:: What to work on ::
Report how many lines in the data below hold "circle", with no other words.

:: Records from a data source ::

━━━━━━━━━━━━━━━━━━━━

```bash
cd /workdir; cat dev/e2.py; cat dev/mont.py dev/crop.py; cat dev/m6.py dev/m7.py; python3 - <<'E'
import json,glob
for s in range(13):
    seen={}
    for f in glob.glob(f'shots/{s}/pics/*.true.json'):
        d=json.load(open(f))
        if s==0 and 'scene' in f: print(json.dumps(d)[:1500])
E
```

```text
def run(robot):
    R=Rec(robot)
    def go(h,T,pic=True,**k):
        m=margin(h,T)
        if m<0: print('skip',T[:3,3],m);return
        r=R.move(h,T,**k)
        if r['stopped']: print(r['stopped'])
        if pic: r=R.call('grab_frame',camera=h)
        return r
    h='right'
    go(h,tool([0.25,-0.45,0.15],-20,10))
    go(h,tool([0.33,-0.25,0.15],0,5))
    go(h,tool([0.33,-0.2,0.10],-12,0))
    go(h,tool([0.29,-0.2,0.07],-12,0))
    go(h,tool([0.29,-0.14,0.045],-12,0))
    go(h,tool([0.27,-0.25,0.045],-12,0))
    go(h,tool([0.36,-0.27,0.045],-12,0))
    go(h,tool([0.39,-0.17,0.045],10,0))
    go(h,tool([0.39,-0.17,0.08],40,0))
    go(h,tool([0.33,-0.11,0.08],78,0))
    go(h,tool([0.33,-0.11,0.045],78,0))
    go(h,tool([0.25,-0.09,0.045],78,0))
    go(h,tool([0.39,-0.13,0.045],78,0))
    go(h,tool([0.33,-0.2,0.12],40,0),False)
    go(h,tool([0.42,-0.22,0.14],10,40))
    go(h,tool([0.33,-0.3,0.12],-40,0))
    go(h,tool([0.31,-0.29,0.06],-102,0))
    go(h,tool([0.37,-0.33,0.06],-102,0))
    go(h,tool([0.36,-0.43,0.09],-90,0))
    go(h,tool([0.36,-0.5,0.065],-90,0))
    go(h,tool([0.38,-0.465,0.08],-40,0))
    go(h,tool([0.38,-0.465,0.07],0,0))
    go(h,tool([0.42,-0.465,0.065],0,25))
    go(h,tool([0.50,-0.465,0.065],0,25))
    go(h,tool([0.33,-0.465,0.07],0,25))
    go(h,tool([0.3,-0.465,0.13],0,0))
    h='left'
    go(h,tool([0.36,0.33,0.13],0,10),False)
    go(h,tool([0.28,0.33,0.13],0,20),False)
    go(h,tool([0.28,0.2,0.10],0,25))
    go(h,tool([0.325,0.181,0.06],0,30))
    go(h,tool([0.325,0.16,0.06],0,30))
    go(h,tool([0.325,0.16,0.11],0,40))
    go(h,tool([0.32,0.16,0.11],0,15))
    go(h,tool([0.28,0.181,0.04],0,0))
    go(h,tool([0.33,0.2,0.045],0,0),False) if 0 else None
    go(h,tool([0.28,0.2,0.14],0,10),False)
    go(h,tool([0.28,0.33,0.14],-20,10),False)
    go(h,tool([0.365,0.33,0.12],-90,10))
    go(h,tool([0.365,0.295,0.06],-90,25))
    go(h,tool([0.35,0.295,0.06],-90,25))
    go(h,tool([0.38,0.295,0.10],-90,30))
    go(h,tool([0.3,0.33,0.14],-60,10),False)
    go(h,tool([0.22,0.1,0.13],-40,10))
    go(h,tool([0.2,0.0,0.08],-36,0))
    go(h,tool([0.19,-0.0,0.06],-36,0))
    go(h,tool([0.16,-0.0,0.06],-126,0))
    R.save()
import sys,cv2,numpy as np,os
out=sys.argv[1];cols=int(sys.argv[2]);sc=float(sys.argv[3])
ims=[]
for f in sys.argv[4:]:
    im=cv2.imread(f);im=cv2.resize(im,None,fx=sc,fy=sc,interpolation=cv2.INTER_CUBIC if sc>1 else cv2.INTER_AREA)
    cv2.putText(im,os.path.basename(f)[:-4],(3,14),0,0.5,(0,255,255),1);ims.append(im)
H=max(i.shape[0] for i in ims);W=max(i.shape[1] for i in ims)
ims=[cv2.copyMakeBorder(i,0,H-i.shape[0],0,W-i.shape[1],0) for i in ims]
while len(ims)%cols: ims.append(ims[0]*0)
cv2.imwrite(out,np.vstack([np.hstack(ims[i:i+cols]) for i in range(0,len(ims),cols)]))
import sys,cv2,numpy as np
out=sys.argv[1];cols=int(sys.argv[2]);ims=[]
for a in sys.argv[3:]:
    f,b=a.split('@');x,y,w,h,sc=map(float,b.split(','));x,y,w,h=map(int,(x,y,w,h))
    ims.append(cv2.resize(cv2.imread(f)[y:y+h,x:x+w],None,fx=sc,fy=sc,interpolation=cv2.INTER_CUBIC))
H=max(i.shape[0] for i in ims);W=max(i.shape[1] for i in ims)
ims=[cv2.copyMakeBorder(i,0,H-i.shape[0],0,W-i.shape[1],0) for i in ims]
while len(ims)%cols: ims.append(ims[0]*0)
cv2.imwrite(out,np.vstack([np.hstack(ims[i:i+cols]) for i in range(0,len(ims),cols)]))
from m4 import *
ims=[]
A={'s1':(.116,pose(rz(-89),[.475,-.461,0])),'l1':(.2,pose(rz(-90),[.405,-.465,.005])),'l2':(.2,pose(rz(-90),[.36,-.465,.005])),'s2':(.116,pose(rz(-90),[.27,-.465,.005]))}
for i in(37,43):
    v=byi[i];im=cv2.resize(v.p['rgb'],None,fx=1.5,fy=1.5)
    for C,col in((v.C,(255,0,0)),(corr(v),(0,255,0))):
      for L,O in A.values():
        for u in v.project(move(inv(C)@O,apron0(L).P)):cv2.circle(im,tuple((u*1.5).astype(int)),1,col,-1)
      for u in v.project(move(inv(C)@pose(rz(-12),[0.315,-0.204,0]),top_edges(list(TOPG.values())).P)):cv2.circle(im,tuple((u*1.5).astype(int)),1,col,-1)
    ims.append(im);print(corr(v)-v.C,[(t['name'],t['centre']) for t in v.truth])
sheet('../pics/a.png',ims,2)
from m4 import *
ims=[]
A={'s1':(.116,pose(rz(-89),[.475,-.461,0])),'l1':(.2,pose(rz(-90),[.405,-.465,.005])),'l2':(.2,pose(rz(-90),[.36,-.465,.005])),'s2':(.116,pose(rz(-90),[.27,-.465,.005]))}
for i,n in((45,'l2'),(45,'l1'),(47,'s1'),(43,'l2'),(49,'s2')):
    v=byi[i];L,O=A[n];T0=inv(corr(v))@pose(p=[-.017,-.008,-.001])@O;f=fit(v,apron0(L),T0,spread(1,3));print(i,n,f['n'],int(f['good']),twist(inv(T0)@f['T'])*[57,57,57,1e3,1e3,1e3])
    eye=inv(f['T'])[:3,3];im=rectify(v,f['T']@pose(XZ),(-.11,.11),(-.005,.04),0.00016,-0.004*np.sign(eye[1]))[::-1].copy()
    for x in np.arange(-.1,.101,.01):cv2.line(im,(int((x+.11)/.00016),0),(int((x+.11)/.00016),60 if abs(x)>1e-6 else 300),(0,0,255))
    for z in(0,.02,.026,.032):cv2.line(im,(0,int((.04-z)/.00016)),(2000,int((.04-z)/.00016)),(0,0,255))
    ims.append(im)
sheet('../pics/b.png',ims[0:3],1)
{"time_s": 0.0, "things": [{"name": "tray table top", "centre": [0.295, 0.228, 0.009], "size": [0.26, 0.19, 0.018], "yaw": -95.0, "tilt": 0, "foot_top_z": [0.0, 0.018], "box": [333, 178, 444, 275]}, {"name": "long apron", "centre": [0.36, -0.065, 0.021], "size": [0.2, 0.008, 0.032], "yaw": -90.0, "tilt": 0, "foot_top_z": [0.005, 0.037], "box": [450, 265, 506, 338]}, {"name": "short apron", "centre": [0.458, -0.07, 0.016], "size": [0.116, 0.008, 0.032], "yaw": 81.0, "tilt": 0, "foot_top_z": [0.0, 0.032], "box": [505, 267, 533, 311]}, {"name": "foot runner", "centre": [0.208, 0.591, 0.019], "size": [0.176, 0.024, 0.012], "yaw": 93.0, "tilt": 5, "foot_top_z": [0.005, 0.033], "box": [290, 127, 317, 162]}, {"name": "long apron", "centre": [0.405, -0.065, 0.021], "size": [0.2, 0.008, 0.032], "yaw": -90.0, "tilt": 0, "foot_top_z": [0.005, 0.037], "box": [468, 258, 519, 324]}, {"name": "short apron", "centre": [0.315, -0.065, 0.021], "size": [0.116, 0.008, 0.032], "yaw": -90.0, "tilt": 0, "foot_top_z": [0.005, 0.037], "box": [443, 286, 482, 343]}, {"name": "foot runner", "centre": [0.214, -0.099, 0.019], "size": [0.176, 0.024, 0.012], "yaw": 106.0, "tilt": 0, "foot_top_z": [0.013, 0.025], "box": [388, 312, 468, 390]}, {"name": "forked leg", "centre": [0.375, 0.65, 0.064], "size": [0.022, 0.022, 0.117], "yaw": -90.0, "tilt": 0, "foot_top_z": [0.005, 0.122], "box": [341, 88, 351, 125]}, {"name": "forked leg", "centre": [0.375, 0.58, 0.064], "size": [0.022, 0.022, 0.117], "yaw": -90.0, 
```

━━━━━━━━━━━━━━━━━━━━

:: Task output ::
2